Canadian investors are beginning to realise they can exert greater control over companies to create share value
Companies in Canada are seeing a steady rise in the influence of shareholders that want to hold management to account, continuing the global trend of activist stakeholders. While most challenges have come from outside of Canada, local shareholders are also starting to exert more influence on how businesses operate.
New York-based investment group Pershing Square Capital Management, founded and run by billionaire Bill Ackman, last year demanded management and board changes at Canadian Pacific Railway. Since then, the value of the company has jumped 54 percent, after rises of just 14 percent and 6.7 percent in 2010 and 2011 respectively.
This high-profile example has reportedly spurred on shareholders of other companies in Canadian firms to demand changes and greater control over how businesses are run, according to Walied Soliman, partner at accounting firm Norton Rose.
Soliman told the Financial Post newspaper recently: “Post-Ackman, there has been a feeling among activists in Canada that it is open-season on Canadian companies and activists have been emboldened. We’re seeing an increasing amount of Canadian-based activism. I think we are going to see more of it.”
According to the Vancouver Sun, local investment groups like West Face Capital and Smoothwater Capital Corp have been looking to shake up a range of Canadian businesses to create better value. Smoothwater’s partners, Garfield Mitchell and Stephen Griggs, told the paper that they were looking to invest between $20m to $50m in public companies so that they could exert more influence.
Smoothwater’s first such acquisition is a 22 percent stake in Calgary-based real estate business Genesis Land Developments, which they hope to steer toward greater share value. They said: “Smoothwater has identified a number of initiatives that Genesis can take to significantly improve its share value over time and is communicating with the board of directors and like minded investors with the goal of having the company pursue some or all of these options.”
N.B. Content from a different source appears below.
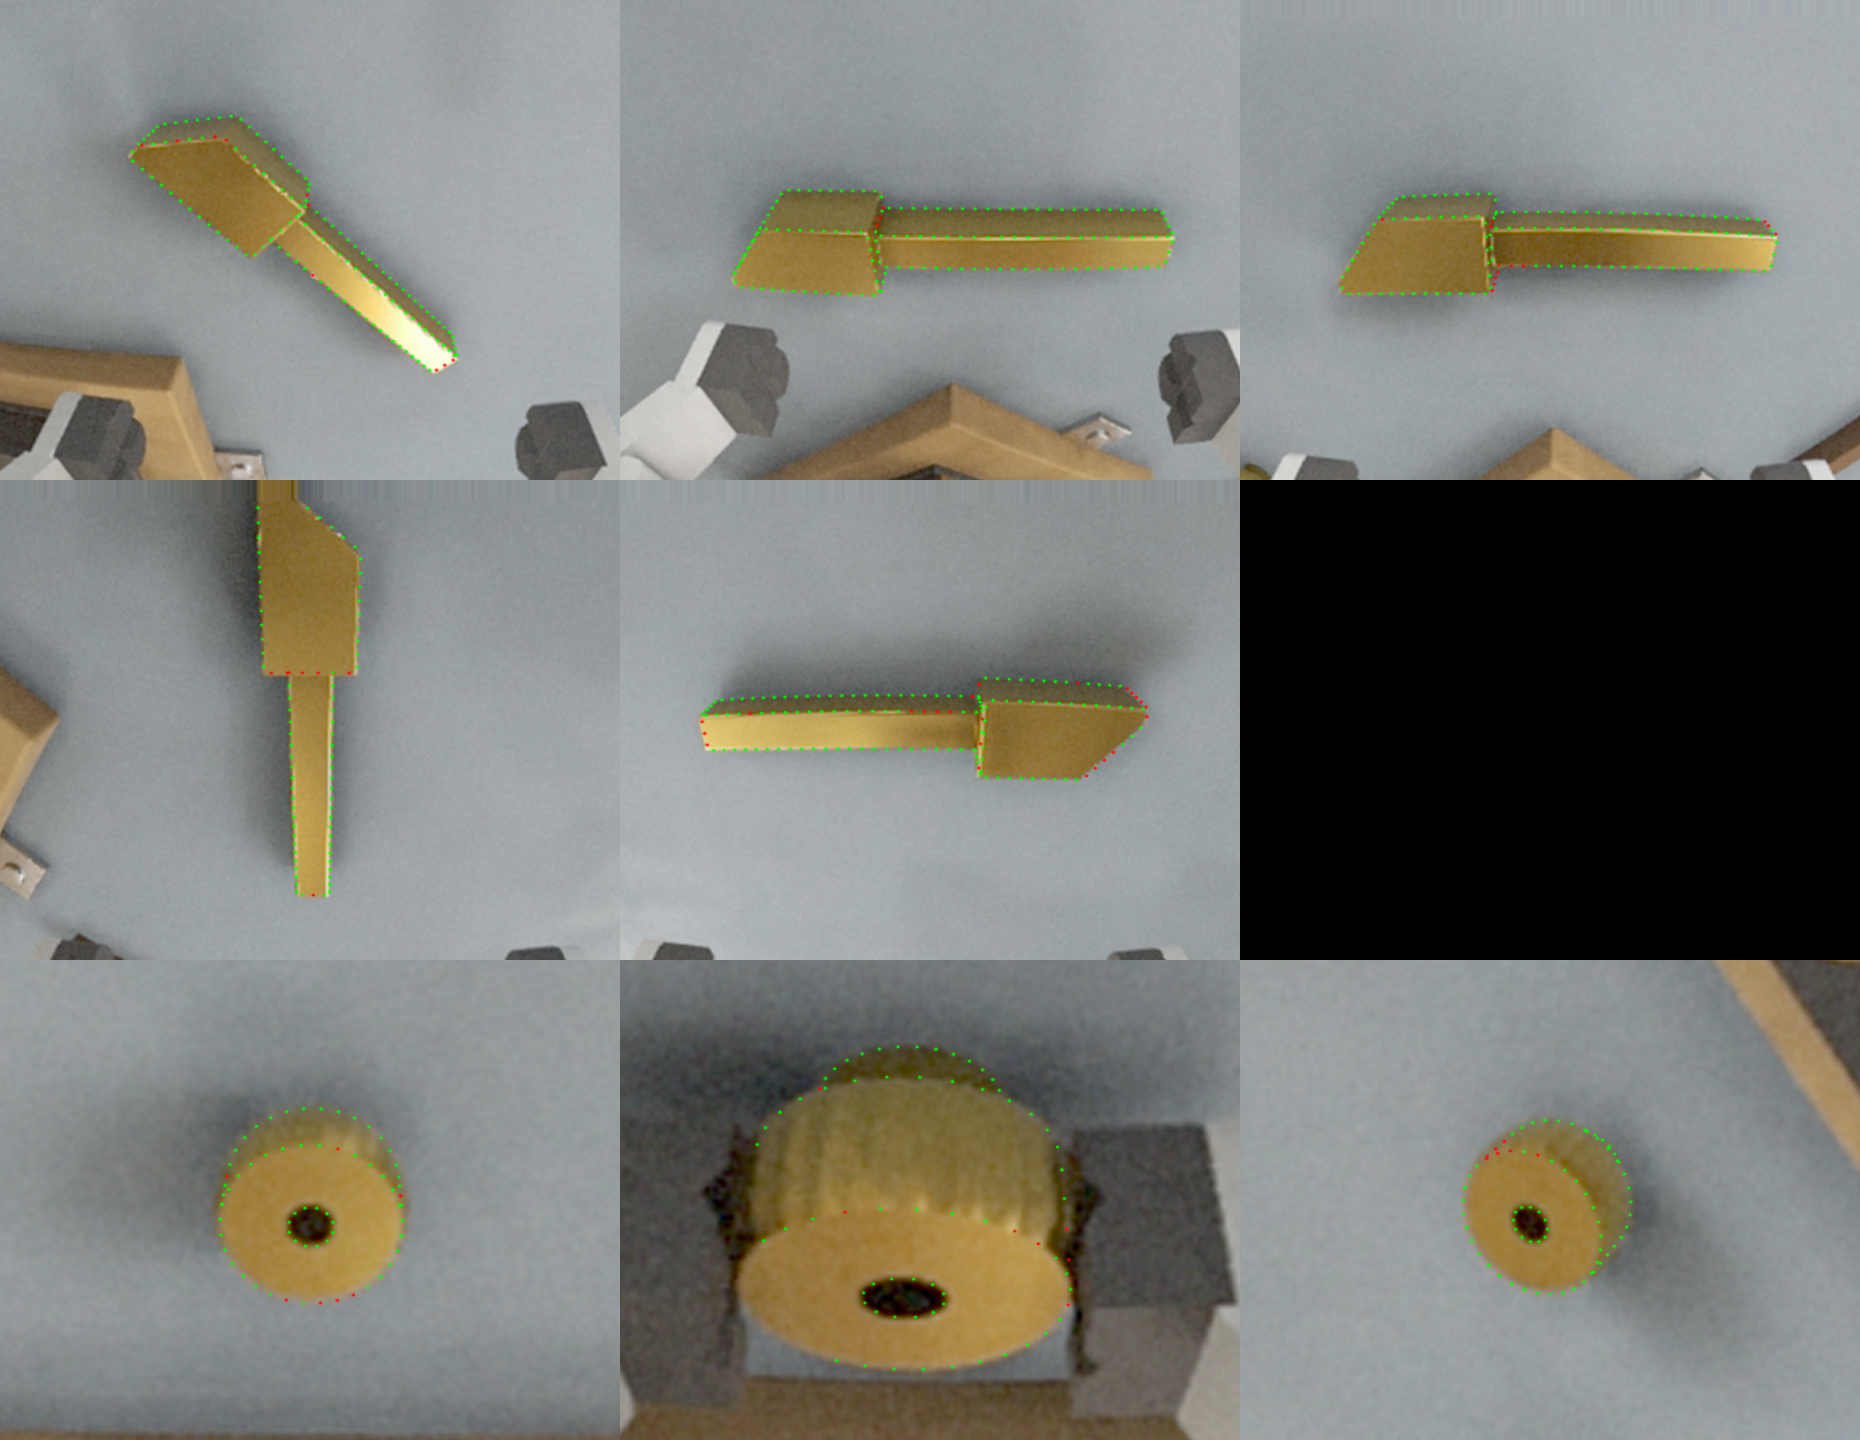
In May, Soliman told reporters that the rise in activism in Canada was unsurprising, particularly as shareholders were able to call meetings before the usual AGM’s to discuss strategy and scrutinise the board; something not seen in many other markets. He said that experienced investors were finally beginning to realise the opportunities they had, and that there were now as many as 50 proxy battles each year.
He added: “I think Canada is the most shareholder-activist friendly jurisdiction in the world, and I think shareholders are realising it now.”
The world’s 11th largest economy, Canada has not seen as many proxy battles as the US, reportedly due to a lack of institutional investors holding large stock and therefore unable to exert as much influence over boards.